I have driven across the United States twice as an adult, literally from coast to coast as we moved from San Diego, California to Savannah, Georgia and then back again three and a half years later. I highly recommend the cross-country drive to anyone, particularly if you're going to do it in a large diesel-fueled moving vehicle of the type rented out by U-Haul, Budget, and Ryder.

Because you see, when you make the cross-country trip you realize how frickin' weird this country can be. Life on the open road, especially if you take the time to stop off now and then to check out the local attractions at the many small towns you pass through, quickly takes on a decidedly surreal cast.

The reason you do it in a diesel truck is that it puts you a step closer to the men who live this strangeness almost every day of their lives: the truckers. Now sure, there are women truckers out there. I've known one or two, but I sure didn't see any on my trip. At every truck stop (which is the one place you are always sure to find diesel fuel) I saw lots and lots of men. Guys. Fellas. Dudes with Willie Nelson beards and sunglasses. Some lean and ropy, some with enormous jiggling guts straining at t-shirts with images of lone wolves on a rocky outcropping, or fierce American eagles superimposed on Old Glory. Some of them had girlfriends and wives with them, which is sort of what I'm leading up to.

See, I was just passing through this absurdly large land of ours, drinking date milkshakes in the middle of the Arizona desert, goggling at castles built in the heart of Texas, buying gasoline at a station called the BAR-F and laying down 75 cents for a look at "The Thing -- What Is It??". I was traveling from point A to point B and then I would return to Normalsville. But truck drivers? They live here, on a road that never ends, sleeping in their vehicles and showering in stalls at the Flying J. All the necessities of life can be found at the truck stop: food, a place to sleep, and a place to bathe.

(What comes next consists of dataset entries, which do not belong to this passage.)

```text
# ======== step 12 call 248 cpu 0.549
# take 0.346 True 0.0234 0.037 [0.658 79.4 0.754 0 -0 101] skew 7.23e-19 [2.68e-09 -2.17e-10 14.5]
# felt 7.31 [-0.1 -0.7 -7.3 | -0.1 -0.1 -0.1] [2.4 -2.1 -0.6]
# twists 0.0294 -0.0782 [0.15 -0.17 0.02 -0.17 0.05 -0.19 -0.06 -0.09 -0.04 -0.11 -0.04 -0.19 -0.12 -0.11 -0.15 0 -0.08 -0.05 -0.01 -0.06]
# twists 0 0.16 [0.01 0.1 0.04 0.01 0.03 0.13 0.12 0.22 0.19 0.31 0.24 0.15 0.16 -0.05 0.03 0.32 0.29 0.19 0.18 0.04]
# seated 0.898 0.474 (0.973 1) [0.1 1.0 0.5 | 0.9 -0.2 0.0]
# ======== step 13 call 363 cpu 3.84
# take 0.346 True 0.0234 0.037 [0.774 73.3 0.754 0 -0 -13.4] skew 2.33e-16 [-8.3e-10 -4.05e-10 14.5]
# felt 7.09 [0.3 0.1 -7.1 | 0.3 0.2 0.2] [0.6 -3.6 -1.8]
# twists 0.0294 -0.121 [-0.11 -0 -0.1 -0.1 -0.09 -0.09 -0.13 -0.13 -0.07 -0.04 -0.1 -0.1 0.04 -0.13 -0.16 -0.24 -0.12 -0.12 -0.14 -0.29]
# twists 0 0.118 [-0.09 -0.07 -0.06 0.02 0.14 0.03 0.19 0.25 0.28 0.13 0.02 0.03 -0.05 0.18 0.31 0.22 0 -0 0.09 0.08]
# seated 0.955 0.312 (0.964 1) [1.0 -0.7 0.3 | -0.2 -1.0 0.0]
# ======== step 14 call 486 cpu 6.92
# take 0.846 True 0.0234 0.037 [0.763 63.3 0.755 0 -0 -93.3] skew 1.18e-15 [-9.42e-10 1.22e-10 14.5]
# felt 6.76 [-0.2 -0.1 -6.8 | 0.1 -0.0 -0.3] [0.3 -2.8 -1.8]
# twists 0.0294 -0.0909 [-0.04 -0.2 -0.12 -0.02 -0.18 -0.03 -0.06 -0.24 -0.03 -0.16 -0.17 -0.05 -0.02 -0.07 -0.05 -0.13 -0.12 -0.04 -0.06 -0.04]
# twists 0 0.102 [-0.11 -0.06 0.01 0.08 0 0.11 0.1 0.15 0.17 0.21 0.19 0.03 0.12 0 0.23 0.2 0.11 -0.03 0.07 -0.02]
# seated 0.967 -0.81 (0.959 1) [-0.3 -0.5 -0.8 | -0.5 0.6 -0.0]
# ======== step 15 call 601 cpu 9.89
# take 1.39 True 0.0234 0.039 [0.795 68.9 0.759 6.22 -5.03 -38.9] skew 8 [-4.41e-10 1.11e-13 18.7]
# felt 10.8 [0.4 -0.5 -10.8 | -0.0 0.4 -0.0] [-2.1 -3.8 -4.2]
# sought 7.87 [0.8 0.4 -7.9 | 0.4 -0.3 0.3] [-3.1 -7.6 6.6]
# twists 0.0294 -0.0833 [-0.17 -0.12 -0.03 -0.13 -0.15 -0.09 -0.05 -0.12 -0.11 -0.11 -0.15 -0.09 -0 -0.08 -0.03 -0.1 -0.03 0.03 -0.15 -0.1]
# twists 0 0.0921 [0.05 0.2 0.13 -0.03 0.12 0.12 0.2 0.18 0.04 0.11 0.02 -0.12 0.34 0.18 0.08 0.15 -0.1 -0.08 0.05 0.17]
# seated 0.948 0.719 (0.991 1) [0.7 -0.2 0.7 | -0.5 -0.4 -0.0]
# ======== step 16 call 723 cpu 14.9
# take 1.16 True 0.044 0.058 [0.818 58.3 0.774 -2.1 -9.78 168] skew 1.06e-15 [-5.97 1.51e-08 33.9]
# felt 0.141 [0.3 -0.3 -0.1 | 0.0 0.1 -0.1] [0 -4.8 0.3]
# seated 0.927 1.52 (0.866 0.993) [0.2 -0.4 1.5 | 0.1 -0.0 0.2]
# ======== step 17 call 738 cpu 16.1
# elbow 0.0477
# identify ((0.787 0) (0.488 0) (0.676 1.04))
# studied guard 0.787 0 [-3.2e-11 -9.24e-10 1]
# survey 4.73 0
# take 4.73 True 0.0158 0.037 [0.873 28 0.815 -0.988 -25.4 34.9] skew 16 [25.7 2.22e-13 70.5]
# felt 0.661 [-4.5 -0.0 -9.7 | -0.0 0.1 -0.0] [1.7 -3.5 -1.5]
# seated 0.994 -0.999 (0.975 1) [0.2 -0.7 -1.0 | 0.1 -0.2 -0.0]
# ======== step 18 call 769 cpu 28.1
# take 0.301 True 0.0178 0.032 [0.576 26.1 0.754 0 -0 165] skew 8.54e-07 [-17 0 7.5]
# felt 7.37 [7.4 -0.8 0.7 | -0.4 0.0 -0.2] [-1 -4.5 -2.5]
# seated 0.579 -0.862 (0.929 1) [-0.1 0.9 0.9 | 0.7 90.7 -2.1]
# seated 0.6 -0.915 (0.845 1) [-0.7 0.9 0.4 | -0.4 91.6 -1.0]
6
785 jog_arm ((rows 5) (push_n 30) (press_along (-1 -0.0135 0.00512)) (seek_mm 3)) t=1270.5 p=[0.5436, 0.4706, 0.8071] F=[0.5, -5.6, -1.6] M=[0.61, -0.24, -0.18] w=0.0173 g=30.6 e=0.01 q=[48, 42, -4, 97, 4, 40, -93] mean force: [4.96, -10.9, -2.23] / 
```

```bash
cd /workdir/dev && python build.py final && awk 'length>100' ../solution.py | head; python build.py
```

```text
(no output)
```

And somehow, there's also sex. With whom I don't know. There's the old saw about the trucker with "a girl in every town", and I am of course familiar with the concept of lot lizards (though try as I might I never caught sight of one), but the idea of hooking up with someone in a place that you're rolling out of tomorrow, and might not return to for months, is foreign to me. I don't know where the women are that would go for this kind of a man. I have clearly led a very sheltered life.

But one thing I do know, and it's that the sex is wild, man. I know this from going in the truck stop men's room, where chrome vending machines bolted to the wall dispense numbing creams, lotions, oils, herbal supplements for additional stamina, tiny illustrated copies of the Kama Sutra, plugs, and of course a selection of condoms featuring various surfaces designed for her pleasure.

I the last day of the move to Savannah, where my wife was waiting for me in our new apartment, I emerged from the last men's room of the last truck stop we would visit and climbed into the cab next to our friend Belinda, who had accompanied me on the journey. "You know," I said, "I haven't seen Angela for a long time. Do you think she would like to be electrified by a studded rubber nub?"

Belinda stared at me in horror. "Excuse me?" she finally managed.

"There was this vending machine in the men's room, you know?"

"Riiiiight."

"Well, one of them had a sign on it that said, 'Electrify Her With a Studded Rubber Nub'. So do you think..."

"No."

"I mean, I don't know what it is exactly, but the girl on the sign looked REALLY happy."

"NO."

On reflection, I think she was right. These machines were built to serve worldly men, long accustomed to the mysteries of love on the road. I am probably not ready to electrify anyone with a nub.